15 Sep 2021 - {{hitsCtrl.values.hits}}
An improvement in Sri Lanka’s revenue mobilisation effort requires an urgent and extensive review of the tax system, to ensure the government can meet its expenditure commitments, while the country is in the midst of one of the worst macroeconomic crises in its history, economists said.
Pointing out that the national economy is heading towards a “precipice”, Colombo-based economic think-tank Advocata Institute asserted in its latest publication titled ‘A Framework for National Recovery,’ that the “serious erosion” in government revenue and its implications for macroeconomic stability call for a comprehensive review of the tax system.
According to the report, some of the areas that require attention include; reducing the tax threshold and widening the tax base, reintroducing the PAYE and WHT, reducing the excessive reliance on indirect tax as it is currently at about 80 percent, rationalising tax incentives, introducing new taxes, and strengthening the tax administration.
Currently, the income tax threshold in Sri Lanka is four times its per capita GDP, and also higher than the tax threshold in countries with per capita incomes that are several times that are of the island nation.
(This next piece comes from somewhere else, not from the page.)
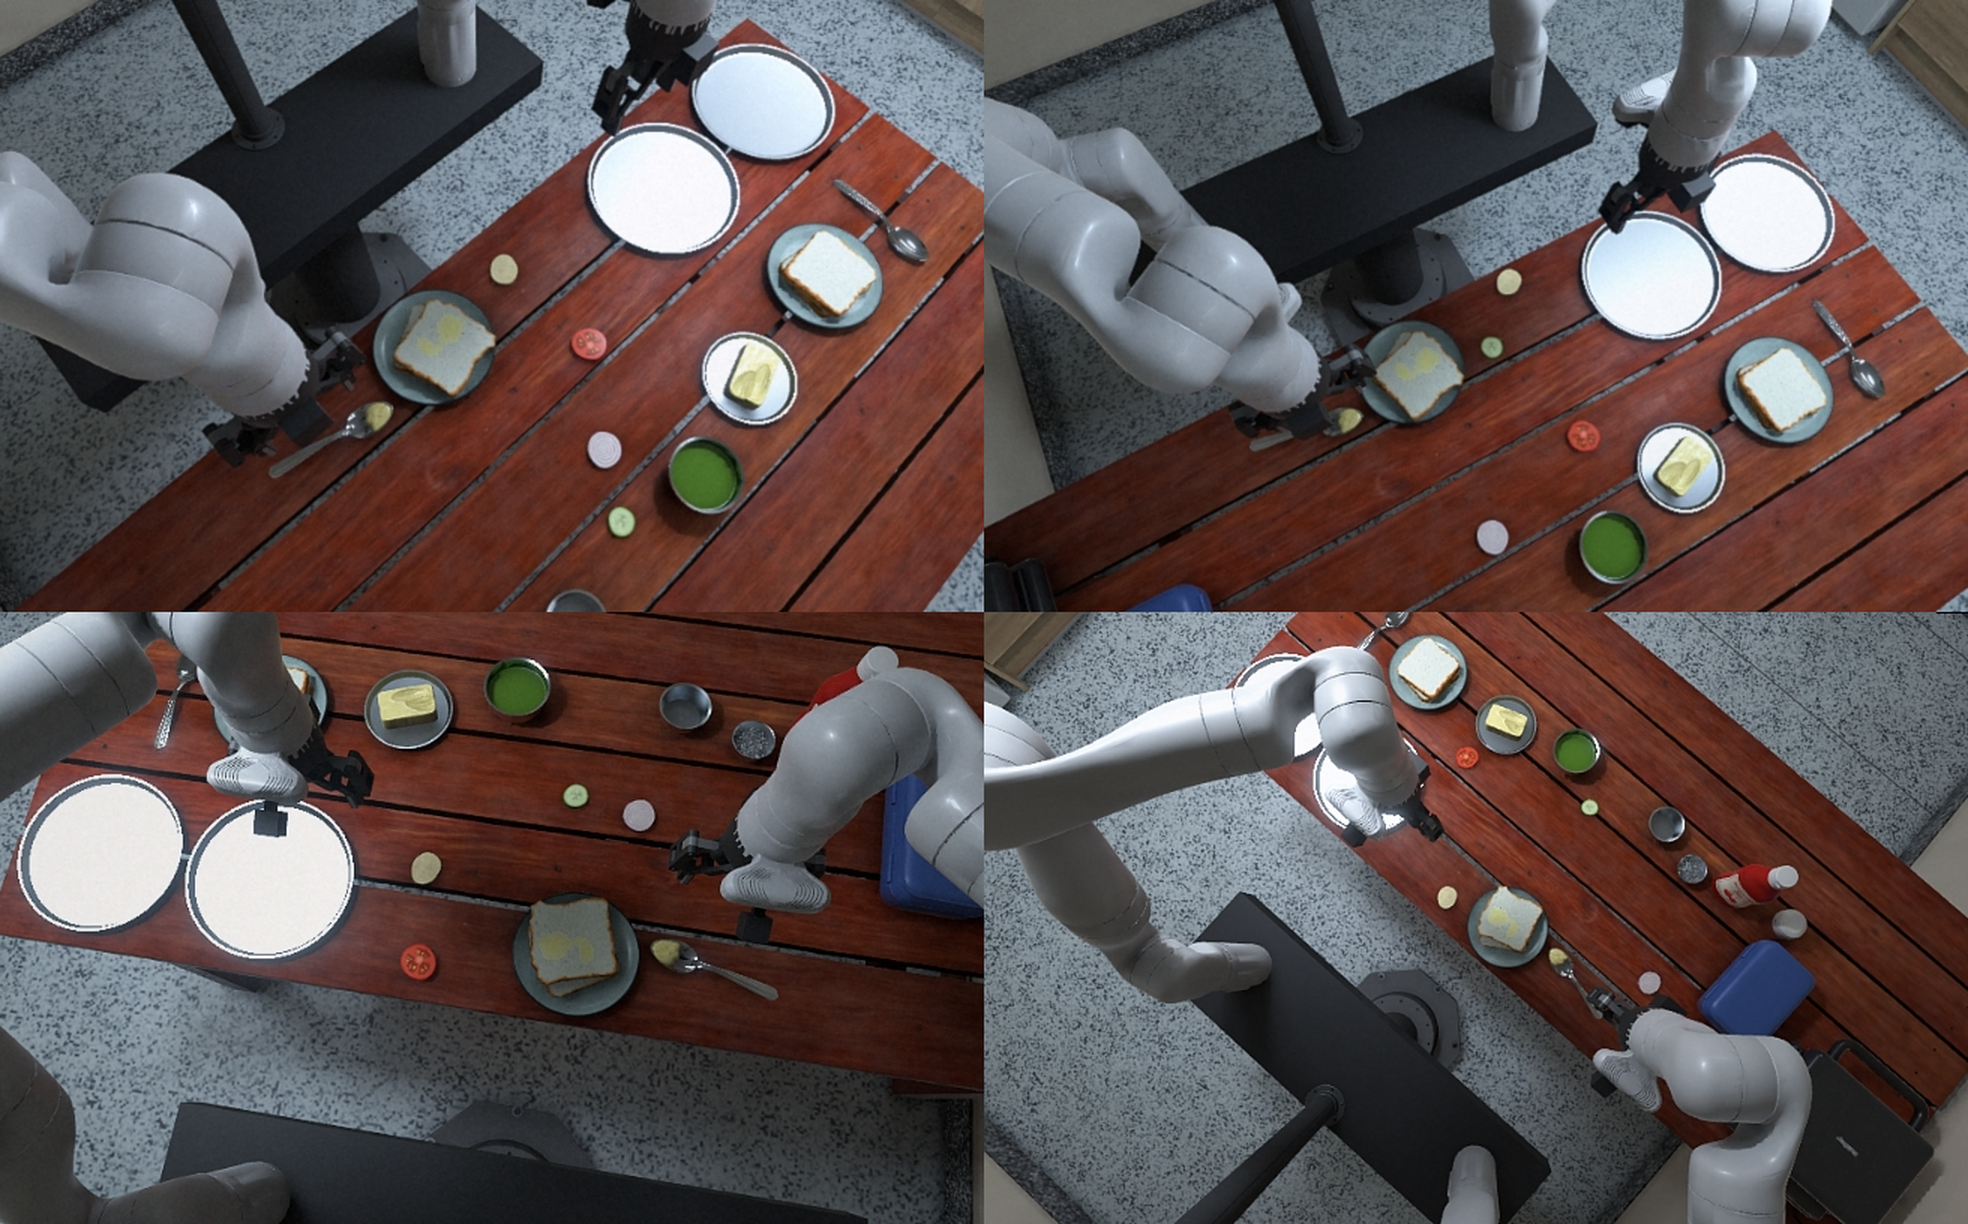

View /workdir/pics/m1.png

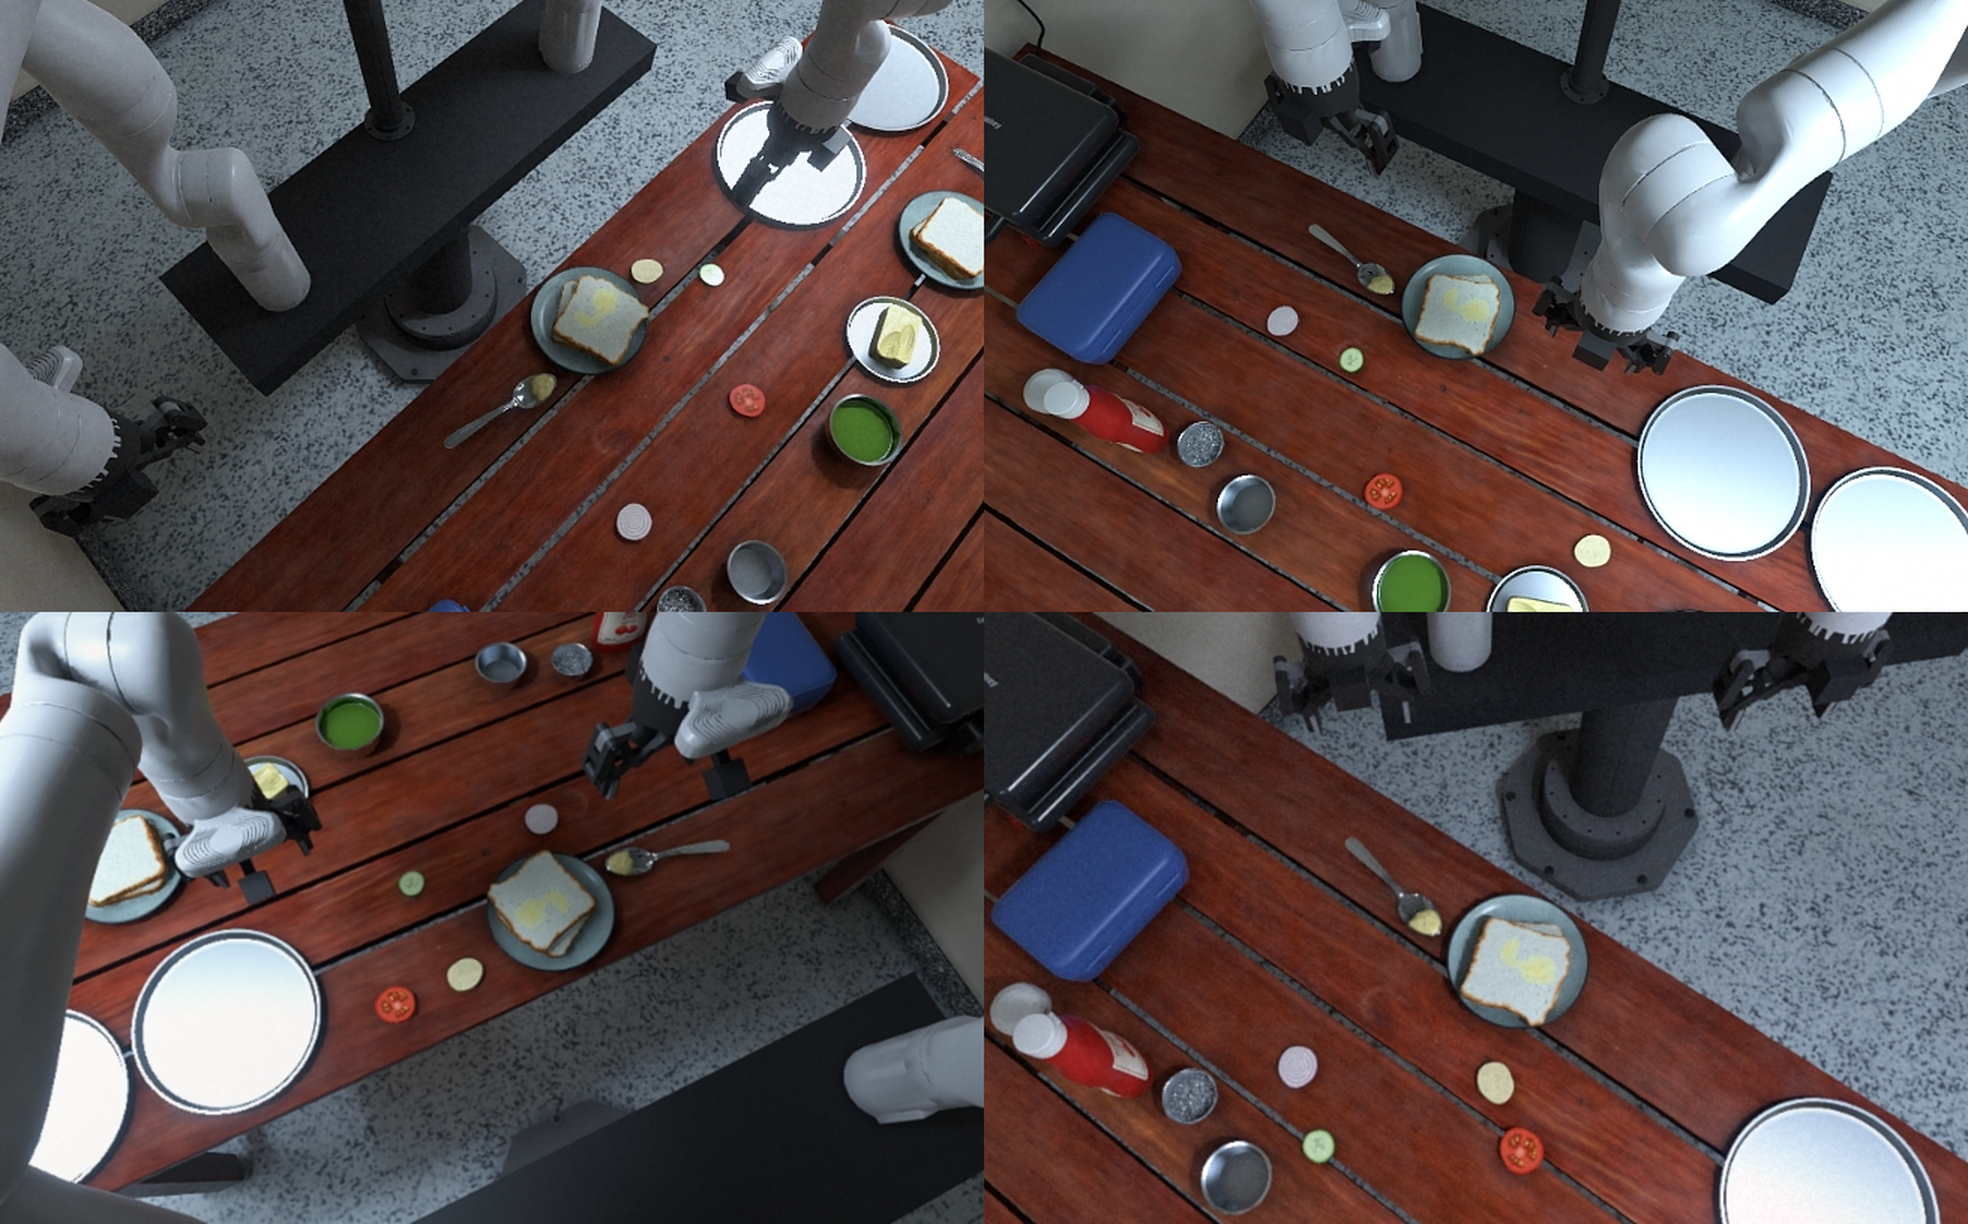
The report recommends bringing down the threshold while also adopting measures to bring in employees into the formal sector so the tax base is widened.
With regard to changing the composition of the current tax structure where the indirect to direct tax ratio is about 80:20, the report pointed out the need to look at effective means to strike a better balance in this regard. The reason being, at the current scenario, it is the lower-income earners who bear a higher burden of taxation.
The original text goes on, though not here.